Reed has called the essay "the ditch-digging occupation of writing" (Gates); nevertheless, he has used the essay form to express his sometimes controversial views throughout his writing career. His essays have been collected in the following volumes: Shrovetide in Old New Orleans: Essays (1978), God Made Alaska for the Indians: Selected Essays (1982), Writin' is Fightin' (1988), and Airing Dirty Laundry (1994). He has also been prolific in conducting and granting interviews, and a collection titled Conversations with Ishmael Reed, edited by Bruce Dick and Amritjit Singh, was published in 1995.
His opinions have provoked heated opposition at times.
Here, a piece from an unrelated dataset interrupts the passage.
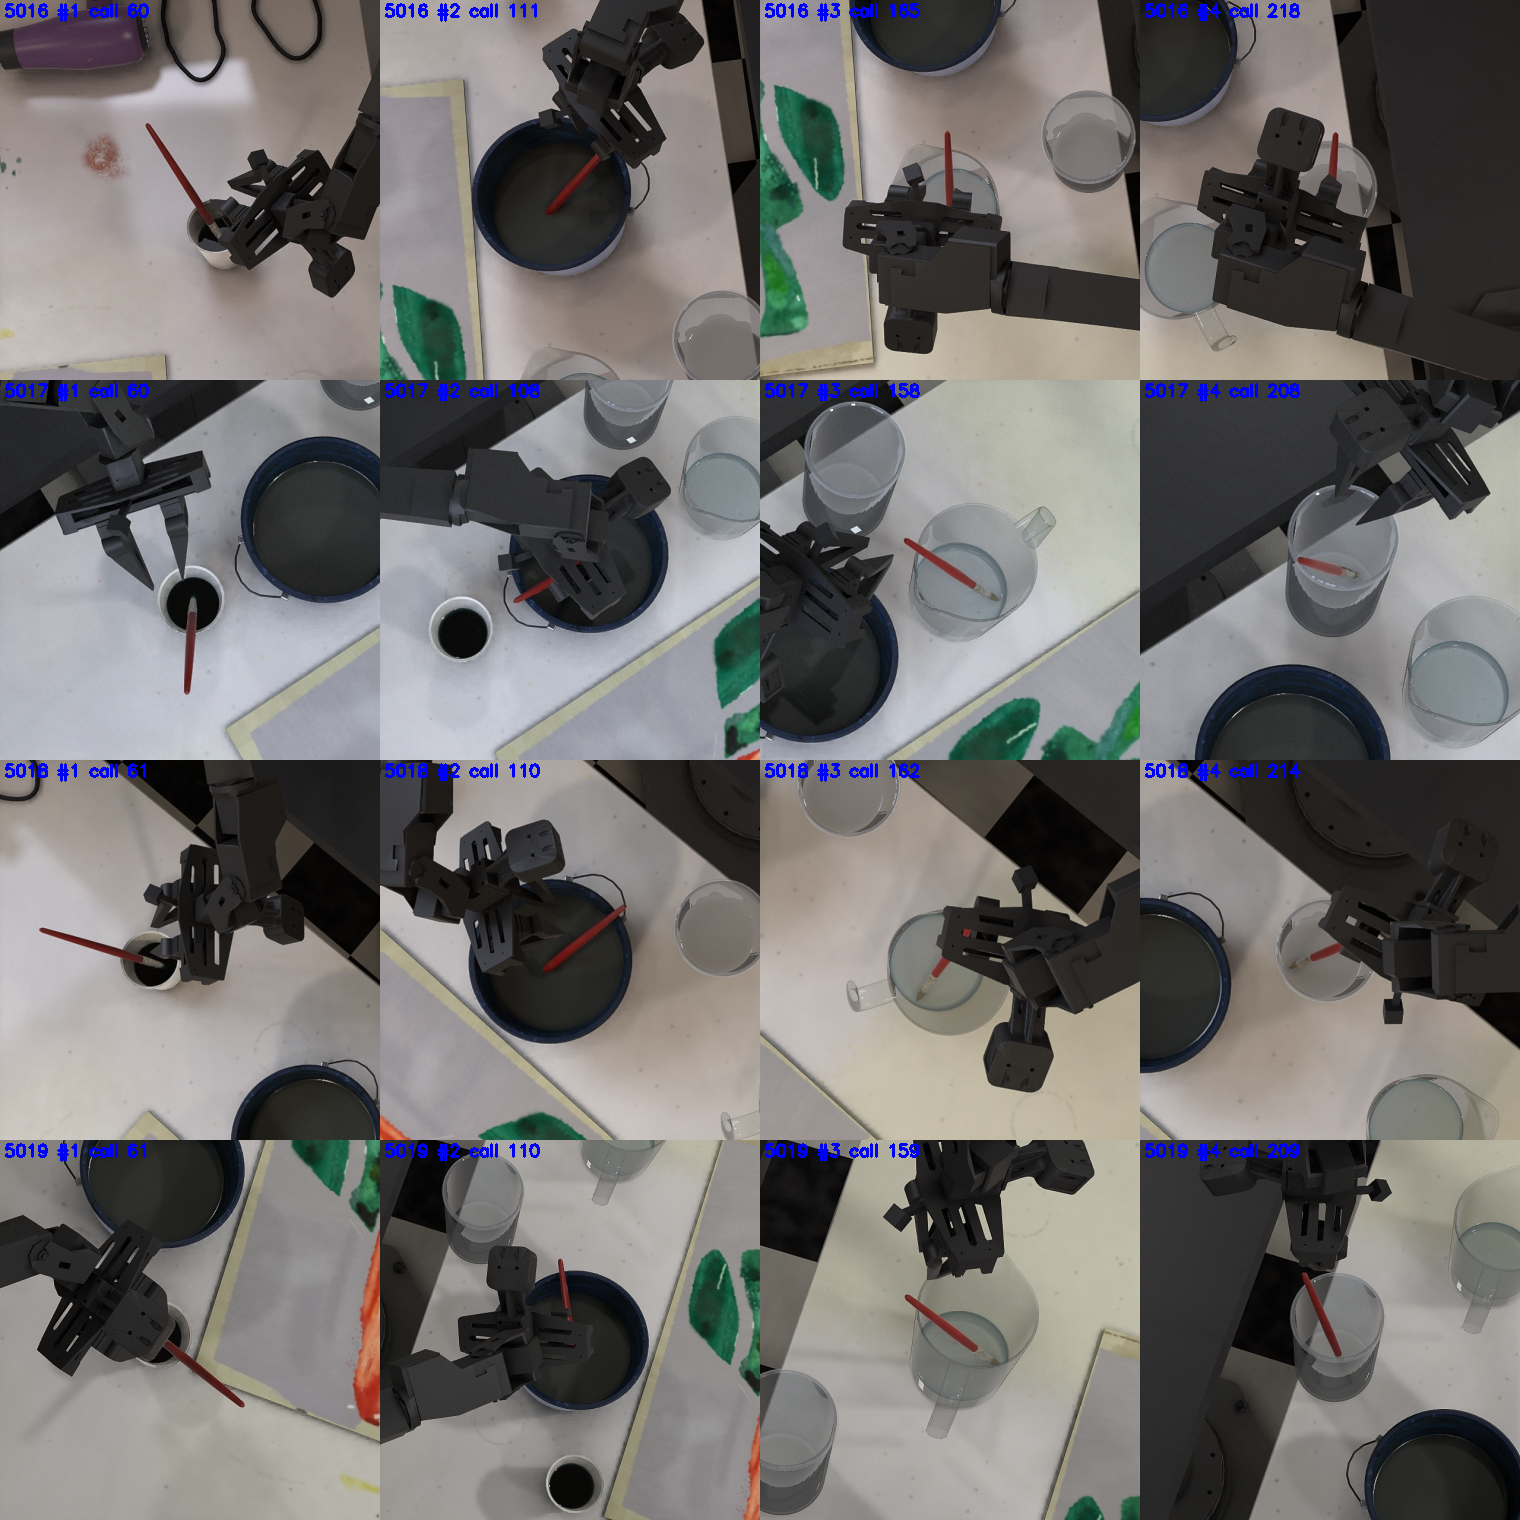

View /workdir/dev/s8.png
Feminists reacted strongly to his criticism of Alice Walker's novel The Color Purple and its film interpretation by Steven Spielberg. Reed accused Walker and Spielberg of perpetuating negative stereotypes of black men and criticized black feminist writers who gained favor with white feminists and the general reading public by denigrating black men. These views are also expressed in his novel Reckless Eyeballing (1986). He has generally been an outspoken critic of the portrayal of black Americans, especially black men, in the media, and he formed a local splinter group of the national writers' organization P.E.N. in Oakland to spearhead a national boycott of network television news programs. He explains his opinions on this issue in the title essay of Airing Dirty Laundry (1994).
In order to promote a more positive image of African Americans and those of other ethnic minorities, and to present a broader and more balanced representation of their views, Reed has taken on the additional work of editing and publishing. In 1970, his first edited volume, 19 Necromancers from Now, presented the works of relatively unknown minority writers. After moving to the West Coast, he established the Yardbird Publishing Company with Al Young, which published the works of different ethnic groups in the five volumes of the Yardbird Reader (1971-1977). When Yardbird Publishing broke up, Reed continued in the same direction with Yardbird Lives! edited with Al Young in 1978, Y'Bird Magazine (Y'Bird, 1978), and Calafia: The California Poetry (Y'Bird Books, 1979). He was one of the founders of the Before Columbus Foundation, which promotes the work of unknown ethnic writers and presents an annual American Book Award to recognize the best ethnic work, and he has continued to be actively involved in the foundation's activities. As vice-chairman of the Coordinating Council of Literary Magazines, he worked to broaden publishing opportunities for all writers.
Throughout his life, Ishmael Reed has found ways to promote and participate in many modes of artistic expression and performance. His collaborations with musicians resulted in two albums, Conjure: Music for the Texts of Ishmael Reed, and Conjure II: Cab Calloway Stands in for the Moon, and he performed with musicians and dancers involved in these projects. A collaboration with composer Carmen Moore resulted in an operetta, The Wild Gardens of Loup Garou. He participated in workshops on African-American arts and folklore, and conducted an interview with artist Bettye Saar which was published in a catalog of her work. He wrote play scripts, including Savage Wilds and Hubba City, and was often actively involved in the production of his plays. With Steve Cannon, he formed the Reed, Cannon, and Johnson Company to produce a television soap opera, Personal Problems, aimed at a black American audience. Participating actors included Walter Cotton, Vita Mae Grosvenor, and novelist Terry MacMillan.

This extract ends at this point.